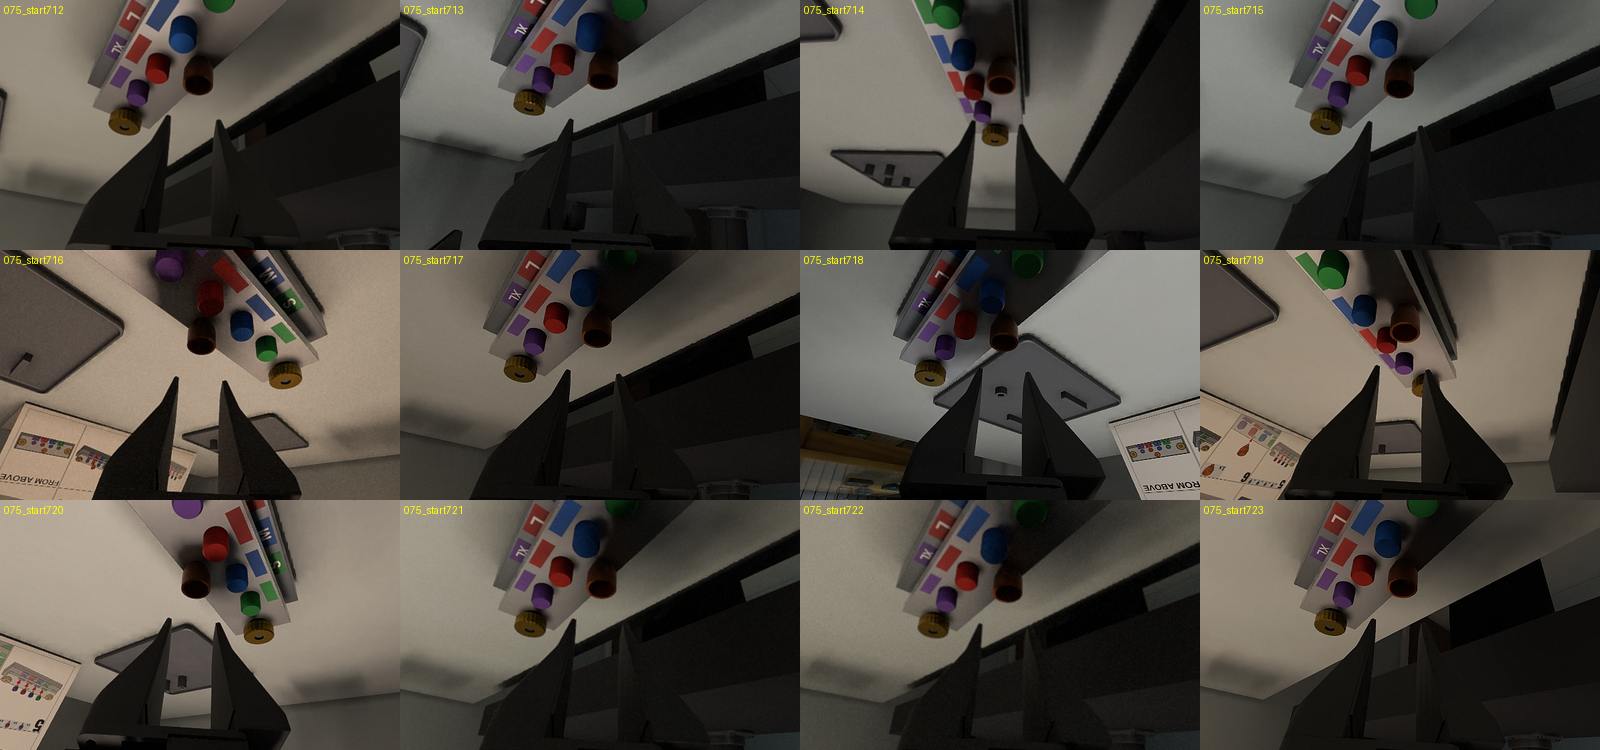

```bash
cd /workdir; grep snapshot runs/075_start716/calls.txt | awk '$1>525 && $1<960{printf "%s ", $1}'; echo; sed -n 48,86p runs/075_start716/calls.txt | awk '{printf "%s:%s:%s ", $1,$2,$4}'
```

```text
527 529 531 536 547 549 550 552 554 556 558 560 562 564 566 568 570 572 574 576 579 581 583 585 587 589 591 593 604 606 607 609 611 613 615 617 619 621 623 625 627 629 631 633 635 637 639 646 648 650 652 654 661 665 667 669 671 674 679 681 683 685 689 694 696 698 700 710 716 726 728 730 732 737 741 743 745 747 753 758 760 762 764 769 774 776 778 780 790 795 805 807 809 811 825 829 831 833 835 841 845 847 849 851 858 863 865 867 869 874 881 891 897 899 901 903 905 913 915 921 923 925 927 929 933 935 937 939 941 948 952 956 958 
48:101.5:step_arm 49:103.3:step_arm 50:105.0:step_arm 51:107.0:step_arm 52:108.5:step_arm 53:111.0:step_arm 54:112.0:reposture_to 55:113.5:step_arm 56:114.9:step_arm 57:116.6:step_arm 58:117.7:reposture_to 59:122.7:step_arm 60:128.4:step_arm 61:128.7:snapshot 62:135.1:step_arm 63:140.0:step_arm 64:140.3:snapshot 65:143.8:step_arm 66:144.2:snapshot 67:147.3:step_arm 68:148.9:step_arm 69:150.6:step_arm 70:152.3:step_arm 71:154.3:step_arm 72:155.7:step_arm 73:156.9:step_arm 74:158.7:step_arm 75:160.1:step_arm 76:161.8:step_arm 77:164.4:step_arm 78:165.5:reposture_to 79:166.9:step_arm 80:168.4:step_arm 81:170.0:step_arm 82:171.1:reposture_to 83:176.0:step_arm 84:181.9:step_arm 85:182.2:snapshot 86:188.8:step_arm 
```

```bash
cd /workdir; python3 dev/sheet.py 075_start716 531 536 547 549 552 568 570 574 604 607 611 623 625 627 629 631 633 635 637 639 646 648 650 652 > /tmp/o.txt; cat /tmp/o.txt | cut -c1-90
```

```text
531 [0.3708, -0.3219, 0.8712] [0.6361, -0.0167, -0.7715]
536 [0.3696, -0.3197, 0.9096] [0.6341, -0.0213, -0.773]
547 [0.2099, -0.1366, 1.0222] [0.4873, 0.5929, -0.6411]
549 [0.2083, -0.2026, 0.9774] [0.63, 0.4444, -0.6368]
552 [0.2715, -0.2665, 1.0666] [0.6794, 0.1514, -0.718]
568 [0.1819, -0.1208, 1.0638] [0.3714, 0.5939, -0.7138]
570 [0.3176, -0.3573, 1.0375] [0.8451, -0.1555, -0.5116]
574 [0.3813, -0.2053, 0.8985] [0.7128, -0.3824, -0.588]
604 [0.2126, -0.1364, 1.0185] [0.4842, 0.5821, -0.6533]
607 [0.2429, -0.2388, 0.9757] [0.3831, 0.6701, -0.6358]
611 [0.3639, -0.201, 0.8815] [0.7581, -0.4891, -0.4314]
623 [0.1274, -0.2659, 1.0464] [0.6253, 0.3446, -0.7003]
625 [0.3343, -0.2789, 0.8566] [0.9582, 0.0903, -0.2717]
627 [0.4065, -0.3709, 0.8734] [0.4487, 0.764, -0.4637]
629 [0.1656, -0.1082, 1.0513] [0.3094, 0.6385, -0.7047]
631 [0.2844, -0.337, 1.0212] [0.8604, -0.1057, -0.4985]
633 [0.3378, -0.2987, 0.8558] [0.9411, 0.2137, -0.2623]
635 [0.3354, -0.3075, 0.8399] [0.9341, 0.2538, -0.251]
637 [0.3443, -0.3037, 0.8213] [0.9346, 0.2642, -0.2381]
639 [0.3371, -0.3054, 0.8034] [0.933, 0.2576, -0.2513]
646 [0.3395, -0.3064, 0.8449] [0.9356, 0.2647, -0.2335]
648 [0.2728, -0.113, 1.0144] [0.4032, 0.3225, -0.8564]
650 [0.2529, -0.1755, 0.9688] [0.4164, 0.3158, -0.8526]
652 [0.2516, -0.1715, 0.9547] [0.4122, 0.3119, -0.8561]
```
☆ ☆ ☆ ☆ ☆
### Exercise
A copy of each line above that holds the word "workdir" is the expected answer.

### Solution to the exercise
cd /workdir; grep snapshot runs/075_start716/calls.txt | awk '$1>525 && $1<960{printf "%s ", $1}'; echo; sed -n 48,86p runs/075_start716/calls.txt | awk '{printf "%s:%s:%s ", $1,$2,$4}'
cd /workdir; python3 dev/sheet.py 075_start716 531 536 547 549 552 568 570 574 604 607 611 623 625 627 629 631 633 635 637 639 646 648 650 652 > /tmp/o.txt; cat /tmp/o.txt | cut -c1-90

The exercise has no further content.